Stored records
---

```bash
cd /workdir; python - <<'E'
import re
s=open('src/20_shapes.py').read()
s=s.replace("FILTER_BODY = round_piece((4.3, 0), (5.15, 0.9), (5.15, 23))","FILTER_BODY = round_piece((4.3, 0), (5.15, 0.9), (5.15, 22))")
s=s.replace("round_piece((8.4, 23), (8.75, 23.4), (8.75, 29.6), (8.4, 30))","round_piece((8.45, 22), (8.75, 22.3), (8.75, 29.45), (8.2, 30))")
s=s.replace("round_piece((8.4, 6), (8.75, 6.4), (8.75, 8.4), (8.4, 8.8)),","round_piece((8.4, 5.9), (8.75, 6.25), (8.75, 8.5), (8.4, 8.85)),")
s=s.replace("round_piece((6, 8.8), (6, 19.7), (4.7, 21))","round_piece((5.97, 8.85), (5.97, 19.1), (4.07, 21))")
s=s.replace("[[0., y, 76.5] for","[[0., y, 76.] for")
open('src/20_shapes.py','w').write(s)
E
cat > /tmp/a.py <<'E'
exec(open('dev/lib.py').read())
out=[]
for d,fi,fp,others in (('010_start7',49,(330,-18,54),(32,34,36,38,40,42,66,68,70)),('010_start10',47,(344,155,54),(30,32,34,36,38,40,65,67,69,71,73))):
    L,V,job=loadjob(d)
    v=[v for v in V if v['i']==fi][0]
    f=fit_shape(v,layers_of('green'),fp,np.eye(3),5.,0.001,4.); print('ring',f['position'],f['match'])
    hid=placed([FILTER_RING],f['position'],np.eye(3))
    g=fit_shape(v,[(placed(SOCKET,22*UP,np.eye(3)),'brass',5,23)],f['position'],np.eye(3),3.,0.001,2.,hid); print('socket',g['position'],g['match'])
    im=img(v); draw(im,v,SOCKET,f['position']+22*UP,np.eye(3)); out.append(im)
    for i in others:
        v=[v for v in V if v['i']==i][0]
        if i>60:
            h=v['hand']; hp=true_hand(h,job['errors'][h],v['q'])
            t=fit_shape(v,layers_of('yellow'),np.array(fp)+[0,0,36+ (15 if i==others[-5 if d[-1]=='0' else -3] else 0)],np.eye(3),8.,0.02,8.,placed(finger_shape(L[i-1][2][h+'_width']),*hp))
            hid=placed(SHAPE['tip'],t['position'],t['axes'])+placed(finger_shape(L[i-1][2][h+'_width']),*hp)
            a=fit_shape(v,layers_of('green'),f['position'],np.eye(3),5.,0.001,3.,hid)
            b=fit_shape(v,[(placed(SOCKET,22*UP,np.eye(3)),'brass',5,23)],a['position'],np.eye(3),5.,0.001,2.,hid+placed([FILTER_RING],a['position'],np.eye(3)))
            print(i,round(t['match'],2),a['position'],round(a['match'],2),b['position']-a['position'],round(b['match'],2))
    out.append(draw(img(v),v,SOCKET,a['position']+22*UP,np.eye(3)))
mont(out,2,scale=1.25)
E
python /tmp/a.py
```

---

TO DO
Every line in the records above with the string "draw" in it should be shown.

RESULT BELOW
    im=img(v); draw(im,v,SOCKET,f['position']+22*UP,np.eye(3)); out.append(im)
    out.append(draw(img(v),v,SOCKET,a['position']+22*UP,np.eye(3)))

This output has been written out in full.